The twin menace of inflation and unemployment

Several research studies have shown that Pakistan’s economy has not only stagnated but regressed during the last three years. The average GDP growth rate in 2022-23, 2023-24 and 2024-25 has been only 1.7 percent, while in 2022-23 it actually contracted due to the floods.
As is well known, four sectors absorb over 75 percent of the employed workers. These sectors are agriculture, manufacturing, construction and wholesale and retail trade which account for the bulk of the economy. The last three-year average growth rates of these sectors are: Agriculture 3.1 percent, Manufacturing -0.3 percent, Construction -1.6 percent and Wholesale and Retail Trade -0.2 percent. The figures show that three of the four labour-intensive sectors saw a decline in growth. This resulted in a big decrease in the number of employed.
The Population and Housing Census of 2023 revealed that in the second half of 2022-23 and the first half of 2023-24 the labour force was almost 85 million. The number of employed workers was 66.2 million and the number of unemployed was close to 18.8 million. This implies an unemployment rate in the country of 22.1 percent. The unemployment rate of over 22 percent in 2023 was the highest ever over the 30-year period, beginning from 1998. There have been three population censuses during these years — in 1998, 2017 and 2023. The reported unemployment rates in these censuses are as follows: 1998: 19.7 percent, 2017: 9.4 percent, 2023: 22.1 percent. These figures show that there was an increase in the unemployment rate by over 12 percentage points between 2017 and 2023. The bulk of unemployed workers would fell below the poverty line due to zero earned income.

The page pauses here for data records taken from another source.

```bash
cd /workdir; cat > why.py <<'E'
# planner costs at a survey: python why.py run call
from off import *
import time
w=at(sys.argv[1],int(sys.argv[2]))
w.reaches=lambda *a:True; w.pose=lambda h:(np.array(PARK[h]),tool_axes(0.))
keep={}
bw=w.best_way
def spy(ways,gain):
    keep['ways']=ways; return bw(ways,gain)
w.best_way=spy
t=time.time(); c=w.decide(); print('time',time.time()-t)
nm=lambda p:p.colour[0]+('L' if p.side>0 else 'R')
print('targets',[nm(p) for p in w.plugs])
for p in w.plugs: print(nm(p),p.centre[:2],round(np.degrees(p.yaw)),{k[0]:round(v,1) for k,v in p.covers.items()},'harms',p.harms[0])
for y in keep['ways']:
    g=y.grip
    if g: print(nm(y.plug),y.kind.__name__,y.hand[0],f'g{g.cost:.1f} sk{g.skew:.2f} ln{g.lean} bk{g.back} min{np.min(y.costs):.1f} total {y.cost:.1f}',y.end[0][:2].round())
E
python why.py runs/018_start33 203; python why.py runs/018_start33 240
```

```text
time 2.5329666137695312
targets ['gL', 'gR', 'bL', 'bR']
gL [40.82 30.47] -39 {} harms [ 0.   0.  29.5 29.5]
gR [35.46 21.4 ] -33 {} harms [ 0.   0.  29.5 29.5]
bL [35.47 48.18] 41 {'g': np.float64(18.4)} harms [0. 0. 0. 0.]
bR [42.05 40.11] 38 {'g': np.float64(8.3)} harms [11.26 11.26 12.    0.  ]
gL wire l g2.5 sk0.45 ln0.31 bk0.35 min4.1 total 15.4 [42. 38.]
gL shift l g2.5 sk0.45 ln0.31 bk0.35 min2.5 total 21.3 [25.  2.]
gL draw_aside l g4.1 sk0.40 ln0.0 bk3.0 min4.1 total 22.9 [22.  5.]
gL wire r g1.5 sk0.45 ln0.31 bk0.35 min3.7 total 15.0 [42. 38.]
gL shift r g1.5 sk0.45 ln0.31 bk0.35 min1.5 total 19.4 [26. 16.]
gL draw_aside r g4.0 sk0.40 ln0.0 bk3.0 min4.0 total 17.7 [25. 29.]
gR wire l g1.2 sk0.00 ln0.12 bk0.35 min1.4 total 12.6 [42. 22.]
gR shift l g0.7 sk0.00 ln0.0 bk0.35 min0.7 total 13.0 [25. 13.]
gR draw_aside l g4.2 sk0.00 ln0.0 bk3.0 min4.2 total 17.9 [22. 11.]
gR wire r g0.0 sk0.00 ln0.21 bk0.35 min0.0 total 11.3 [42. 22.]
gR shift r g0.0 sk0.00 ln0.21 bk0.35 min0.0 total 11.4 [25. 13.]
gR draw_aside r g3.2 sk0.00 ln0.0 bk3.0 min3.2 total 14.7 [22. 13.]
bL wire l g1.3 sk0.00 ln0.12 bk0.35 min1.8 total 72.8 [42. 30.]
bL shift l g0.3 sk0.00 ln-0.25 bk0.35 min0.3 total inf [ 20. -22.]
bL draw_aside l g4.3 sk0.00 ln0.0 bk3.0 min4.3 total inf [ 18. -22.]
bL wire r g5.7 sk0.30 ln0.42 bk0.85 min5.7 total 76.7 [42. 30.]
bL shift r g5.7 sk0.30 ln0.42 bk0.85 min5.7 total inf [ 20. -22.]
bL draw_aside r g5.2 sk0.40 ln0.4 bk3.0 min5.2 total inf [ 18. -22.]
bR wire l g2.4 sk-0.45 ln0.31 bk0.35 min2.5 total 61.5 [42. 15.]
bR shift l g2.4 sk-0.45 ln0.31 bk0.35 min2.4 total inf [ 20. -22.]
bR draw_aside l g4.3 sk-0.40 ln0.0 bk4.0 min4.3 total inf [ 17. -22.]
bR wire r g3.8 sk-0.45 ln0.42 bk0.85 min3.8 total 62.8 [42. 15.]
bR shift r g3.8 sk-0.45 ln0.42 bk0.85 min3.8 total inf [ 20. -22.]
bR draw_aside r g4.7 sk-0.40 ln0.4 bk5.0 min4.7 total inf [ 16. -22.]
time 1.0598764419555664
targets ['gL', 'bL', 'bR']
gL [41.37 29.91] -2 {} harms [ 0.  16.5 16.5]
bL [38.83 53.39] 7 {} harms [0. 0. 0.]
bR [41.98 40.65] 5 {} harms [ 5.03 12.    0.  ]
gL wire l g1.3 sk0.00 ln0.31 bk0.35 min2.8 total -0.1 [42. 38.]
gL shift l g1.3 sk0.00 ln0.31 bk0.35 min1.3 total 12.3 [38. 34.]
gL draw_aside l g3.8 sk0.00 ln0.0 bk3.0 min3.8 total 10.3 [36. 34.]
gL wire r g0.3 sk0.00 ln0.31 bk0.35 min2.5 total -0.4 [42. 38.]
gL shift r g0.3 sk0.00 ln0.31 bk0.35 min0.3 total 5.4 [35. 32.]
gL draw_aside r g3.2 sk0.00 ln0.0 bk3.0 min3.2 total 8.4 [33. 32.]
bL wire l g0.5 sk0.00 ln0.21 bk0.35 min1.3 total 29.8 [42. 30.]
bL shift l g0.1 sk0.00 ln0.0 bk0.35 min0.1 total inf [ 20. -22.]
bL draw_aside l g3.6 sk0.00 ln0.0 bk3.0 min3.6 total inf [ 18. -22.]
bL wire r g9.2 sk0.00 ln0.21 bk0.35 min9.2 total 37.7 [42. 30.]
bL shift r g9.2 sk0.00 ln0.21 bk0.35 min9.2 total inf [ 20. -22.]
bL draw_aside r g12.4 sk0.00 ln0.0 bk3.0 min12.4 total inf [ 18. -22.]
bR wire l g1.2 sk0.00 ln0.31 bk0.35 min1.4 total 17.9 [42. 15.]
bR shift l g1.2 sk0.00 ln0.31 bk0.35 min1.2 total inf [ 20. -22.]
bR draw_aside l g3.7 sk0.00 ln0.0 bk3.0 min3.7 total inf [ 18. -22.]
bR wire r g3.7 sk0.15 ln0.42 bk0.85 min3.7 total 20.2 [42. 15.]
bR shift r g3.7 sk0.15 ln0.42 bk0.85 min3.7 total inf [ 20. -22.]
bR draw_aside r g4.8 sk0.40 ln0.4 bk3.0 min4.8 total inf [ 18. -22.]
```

Unfortunately, during the last three years, the average inflation rate has also touched the highest ever level. The annual rates of inflation were as follows: 2022-23: 29.2 percent, 2023-24: 23.4 percent and 2024-2: 4.7 percent. Thus, the average rate of inflation for these three years works out to over 19 percent. The year 2022-23 witnessed the highest-ever rate of inflation but 2024-25 witnessed prices coming down.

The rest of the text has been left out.